CANCER: God "Permitted" My Cancer....From Pain to Renewal

I'm not going to attach pics of my burned neck and chest with this post since I did post a pic a couple of days ago. However, I did want to go a little deeper about the burns.

Today, I have been in tears as the burn and blistering have been even more severe. In the middle of some of my worst pain today, God spoke to me...without audible words...but laid them on my heart. The "fire" that can be seen on my skin is renewing me and making me whole again. What I am feeling on the outside is a testimony to what God has done with the radiation to the cancer inside me. From under one armpit to under the other armpit and up both sides of my neck....I am red, burnt, and blistered. For every red place I see, God aimed the beam of radiation right at its target.....blasting my cancer into oblivion!

I am not so sure the most important sort of healing is physical. Important, yes....but, there is also more to the story. When God looks at me, I suspect He sees His daughter as more than one suffering an earthly disease. I believe cancer entered my life by the sovereign will of God. It was not a random accident. I take great comfort in trusting He "permitted" my cancer to achieve some deeper, eternal purpose. God will use the broken things of this sin-cursed world to accomplish His will for my good and His glory.
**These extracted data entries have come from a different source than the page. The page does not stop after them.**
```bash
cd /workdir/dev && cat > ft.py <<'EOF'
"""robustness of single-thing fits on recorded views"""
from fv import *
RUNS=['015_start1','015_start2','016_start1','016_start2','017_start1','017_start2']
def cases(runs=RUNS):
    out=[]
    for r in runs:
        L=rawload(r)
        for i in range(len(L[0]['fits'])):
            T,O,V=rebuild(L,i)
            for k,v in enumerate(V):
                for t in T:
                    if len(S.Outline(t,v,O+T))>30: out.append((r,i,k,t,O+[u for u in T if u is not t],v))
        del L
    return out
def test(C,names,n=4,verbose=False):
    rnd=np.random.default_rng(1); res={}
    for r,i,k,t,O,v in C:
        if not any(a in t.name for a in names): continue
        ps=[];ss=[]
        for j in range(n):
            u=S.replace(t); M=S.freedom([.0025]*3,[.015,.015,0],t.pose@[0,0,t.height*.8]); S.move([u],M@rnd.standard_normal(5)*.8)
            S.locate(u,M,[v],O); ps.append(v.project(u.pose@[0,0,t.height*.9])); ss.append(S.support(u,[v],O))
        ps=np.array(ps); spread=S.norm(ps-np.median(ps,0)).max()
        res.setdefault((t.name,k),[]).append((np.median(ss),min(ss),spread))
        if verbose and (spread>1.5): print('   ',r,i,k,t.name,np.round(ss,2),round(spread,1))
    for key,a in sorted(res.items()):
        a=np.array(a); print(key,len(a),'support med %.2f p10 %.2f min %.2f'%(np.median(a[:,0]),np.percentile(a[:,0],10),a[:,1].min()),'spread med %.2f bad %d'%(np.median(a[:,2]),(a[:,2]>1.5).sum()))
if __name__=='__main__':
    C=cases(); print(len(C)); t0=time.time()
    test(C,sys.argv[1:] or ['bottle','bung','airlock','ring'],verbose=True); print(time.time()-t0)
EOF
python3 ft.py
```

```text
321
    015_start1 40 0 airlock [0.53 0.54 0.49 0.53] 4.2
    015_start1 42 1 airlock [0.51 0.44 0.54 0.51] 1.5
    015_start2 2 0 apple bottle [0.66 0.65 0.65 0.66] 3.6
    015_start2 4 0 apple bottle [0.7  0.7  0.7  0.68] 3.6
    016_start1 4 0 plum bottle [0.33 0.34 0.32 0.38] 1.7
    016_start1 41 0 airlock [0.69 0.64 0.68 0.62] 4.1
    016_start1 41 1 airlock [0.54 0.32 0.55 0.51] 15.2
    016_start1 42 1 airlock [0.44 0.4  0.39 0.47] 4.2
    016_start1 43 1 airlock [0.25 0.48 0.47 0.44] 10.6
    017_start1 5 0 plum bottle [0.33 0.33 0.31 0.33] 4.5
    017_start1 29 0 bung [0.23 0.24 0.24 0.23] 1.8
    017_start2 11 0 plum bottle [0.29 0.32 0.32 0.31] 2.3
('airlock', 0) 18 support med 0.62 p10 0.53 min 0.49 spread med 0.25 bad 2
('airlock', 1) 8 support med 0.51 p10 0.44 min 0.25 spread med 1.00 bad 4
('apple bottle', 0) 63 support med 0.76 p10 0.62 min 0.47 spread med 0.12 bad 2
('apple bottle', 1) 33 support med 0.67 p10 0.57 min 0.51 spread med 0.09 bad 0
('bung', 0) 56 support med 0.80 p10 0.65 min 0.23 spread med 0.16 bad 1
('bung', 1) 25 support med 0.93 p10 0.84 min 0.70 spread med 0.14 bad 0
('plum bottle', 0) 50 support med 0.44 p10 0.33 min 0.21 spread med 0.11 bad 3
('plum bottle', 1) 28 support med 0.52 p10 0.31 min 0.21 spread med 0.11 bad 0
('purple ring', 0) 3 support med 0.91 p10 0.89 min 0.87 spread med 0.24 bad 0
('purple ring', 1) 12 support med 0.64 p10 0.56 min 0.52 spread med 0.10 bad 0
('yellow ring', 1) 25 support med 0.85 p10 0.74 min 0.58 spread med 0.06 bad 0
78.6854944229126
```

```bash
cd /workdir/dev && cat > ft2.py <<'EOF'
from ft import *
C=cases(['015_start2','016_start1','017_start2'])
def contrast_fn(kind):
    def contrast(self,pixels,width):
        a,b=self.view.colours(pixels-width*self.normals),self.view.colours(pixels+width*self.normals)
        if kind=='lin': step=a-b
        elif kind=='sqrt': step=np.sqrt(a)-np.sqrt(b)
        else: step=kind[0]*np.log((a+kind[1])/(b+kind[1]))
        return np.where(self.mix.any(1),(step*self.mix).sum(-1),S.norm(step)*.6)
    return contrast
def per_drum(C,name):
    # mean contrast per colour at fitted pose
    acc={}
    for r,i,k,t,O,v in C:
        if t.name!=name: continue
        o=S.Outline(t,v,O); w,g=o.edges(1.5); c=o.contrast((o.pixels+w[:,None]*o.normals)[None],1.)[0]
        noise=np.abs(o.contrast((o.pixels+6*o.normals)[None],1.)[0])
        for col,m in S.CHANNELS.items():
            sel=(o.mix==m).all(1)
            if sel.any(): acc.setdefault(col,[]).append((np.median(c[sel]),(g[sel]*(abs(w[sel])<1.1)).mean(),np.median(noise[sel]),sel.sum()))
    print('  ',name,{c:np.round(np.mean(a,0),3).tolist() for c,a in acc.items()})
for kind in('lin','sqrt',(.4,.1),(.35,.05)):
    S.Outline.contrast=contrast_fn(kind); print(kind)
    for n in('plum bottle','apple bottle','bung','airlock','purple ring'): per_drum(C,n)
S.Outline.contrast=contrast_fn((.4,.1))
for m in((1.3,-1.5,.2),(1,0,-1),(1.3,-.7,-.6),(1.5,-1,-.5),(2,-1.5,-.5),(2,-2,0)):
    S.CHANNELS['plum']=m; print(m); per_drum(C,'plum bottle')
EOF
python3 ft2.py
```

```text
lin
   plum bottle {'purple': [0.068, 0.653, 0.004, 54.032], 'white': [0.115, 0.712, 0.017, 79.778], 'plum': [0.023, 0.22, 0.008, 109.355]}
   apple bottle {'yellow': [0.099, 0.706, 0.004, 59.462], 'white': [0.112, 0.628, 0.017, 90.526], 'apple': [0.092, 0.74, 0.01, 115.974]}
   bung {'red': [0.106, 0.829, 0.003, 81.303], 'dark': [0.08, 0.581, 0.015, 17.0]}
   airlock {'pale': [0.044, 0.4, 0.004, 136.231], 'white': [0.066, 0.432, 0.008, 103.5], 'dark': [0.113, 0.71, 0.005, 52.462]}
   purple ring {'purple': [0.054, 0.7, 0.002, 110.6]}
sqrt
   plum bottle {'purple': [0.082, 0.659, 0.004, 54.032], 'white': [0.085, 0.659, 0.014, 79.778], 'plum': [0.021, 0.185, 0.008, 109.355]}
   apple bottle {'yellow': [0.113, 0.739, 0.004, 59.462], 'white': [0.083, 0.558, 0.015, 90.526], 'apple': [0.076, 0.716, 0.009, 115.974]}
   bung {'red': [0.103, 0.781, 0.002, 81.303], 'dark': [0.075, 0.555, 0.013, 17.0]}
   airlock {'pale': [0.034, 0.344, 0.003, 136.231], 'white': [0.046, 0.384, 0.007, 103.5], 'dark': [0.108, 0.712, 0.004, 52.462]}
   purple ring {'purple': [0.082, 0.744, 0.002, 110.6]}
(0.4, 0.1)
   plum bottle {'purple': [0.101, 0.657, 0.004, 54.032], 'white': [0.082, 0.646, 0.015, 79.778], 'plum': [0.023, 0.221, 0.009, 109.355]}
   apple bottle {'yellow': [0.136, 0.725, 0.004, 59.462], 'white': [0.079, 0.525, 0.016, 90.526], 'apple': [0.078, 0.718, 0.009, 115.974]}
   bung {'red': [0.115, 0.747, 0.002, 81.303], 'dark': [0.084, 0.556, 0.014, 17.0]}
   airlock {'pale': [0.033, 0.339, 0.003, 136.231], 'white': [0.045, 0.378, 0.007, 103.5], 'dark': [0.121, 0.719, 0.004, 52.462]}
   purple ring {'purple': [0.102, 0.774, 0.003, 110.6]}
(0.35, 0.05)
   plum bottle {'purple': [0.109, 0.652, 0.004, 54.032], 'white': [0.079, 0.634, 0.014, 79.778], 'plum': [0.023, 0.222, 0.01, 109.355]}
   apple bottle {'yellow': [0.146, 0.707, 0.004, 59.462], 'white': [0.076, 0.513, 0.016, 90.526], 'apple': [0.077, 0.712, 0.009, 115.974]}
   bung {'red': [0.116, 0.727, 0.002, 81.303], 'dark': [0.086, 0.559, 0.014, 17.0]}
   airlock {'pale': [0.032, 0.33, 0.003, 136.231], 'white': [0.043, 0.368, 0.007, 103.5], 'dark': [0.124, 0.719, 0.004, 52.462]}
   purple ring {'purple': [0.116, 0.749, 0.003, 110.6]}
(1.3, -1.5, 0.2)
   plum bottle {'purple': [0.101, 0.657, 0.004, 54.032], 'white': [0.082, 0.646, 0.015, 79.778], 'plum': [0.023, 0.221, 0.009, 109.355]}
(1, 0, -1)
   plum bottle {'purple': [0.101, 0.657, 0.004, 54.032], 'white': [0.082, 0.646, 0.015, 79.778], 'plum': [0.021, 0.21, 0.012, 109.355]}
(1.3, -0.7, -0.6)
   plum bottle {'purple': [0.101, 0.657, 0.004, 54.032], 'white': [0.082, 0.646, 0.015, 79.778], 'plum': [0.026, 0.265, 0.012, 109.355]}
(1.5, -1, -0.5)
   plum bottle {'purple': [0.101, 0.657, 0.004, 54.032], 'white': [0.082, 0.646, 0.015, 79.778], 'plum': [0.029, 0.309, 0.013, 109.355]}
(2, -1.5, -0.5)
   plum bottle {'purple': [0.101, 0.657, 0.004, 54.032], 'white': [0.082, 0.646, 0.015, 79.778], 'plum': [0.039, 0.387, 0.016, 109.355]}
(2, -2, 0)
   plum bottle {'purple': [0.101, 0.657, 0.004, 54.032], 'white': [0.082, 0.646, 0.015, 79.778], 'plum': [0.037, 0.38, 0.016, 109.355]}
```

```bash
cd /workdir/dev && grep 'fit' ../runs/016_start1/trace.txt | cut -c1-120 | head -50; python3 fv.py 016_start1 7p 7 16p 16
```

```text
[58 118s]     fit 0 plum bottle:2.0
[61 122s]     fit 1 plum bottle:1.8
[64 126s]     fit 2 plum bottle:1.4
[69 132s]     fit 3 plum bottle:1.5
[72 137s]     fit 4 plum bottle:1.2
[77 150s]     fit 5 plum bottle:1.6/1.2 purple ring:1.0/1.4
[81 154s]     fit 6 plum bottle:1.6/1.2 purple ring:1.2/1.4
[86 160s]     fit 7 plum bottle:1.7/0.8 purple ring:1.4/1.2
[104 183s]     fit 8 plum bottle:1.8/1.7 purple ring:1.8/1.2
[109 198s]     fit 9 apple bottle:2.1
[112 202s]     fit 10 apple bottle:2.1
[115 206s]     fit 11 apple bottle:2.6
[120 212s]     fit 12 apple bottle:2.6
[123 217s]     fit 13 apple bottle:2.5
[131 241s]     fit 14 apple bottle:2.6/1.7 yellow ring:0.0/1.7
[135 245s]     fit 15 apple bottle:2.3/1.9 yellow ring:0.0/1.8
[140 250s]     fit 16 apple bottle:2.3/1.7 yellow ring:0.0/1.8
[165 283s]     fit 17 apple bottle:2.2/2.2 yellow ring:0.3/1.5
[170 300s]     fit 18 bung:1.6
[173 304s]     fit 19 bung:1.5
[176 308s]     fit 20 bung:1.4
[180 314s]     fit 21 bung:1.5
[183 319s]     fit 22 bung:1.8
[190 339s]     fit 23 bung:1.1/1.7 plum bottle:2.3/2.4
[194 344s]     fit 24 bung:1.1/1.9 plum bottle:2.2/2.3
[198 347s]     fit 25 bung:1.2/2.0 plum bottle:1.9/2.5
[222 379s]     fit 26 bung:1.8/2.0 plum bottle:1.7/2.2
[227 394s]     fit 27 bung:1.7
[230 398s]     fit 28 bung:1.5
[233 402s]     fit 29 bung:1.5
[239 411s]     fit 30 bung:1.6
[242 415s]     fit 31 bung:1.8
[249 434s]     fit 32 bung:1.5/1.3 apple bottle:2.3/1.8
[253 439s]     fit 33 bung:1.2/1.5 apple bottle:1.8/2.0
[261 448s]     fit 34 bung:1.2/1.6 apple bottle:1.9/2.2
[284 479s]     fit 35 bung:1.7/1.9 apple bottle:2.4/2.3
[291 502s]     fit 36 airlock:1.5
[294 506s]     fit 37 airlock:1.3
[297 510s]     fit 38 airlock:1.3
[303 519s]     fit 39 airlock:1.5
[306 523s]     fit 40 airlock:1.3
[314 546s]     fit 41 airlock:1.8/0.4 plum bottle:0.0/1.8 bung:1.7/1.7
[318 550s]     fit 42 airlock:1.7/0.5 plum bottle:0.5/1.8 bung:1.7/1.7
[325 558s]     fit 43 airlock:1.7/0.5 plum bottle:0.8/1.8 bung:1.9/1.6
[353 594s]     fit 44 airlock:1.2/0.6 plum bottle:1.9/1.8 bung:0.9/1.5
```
If you read my posts, you have seen me say this before....but God continues to remind me of His purpose in the war I am battling. He desires to let me walk through the flames as He refreshes me, refinishes me, and renews me. He is preparing me, equipping me for the greater purpose He has already planned-out for my future. No....He has told me very vividly...No, I am NOT through with you yet!


Thank You For Blessing Me With New Life

I embrace Your presence, dear Father, in everything around me. I know that You are always in the midst of my life. Help me to discern Your guidance and take the path You have laid-out for me. I pray to have Your Will and Your Mind and not that of my own as I am not perfect. I am faulty when left without You to lead me. I know that I can always put my faith and trust in You. I cannot physically see You, I cannot touch You, but I do hear Your voice as it whispers in my soul. I feel Your breath when a puff of air blows by from nowhere leaving me with chills. You are real and You are here! Thank You Father...my precious Daddy...my Abba...for loving me, and for healing me with a complete earthly healing. Thank You for not only giving me more years to serve You on this Earth, but for blessing me with the gift of eternal life. It is in You that I have hope and the purest of joy. In Your Son's Most Gracious and Holy Name I lift my heart before Your Throne, Amen and Amen!


Not only so, but we also glory in our sufferings, because we know that suffering produces perseverance; perseverance, character; and character, hope. And hope does not put us to shame, because God’s love has been poured out into our hearts through the Holy Spirit, who has been given to us.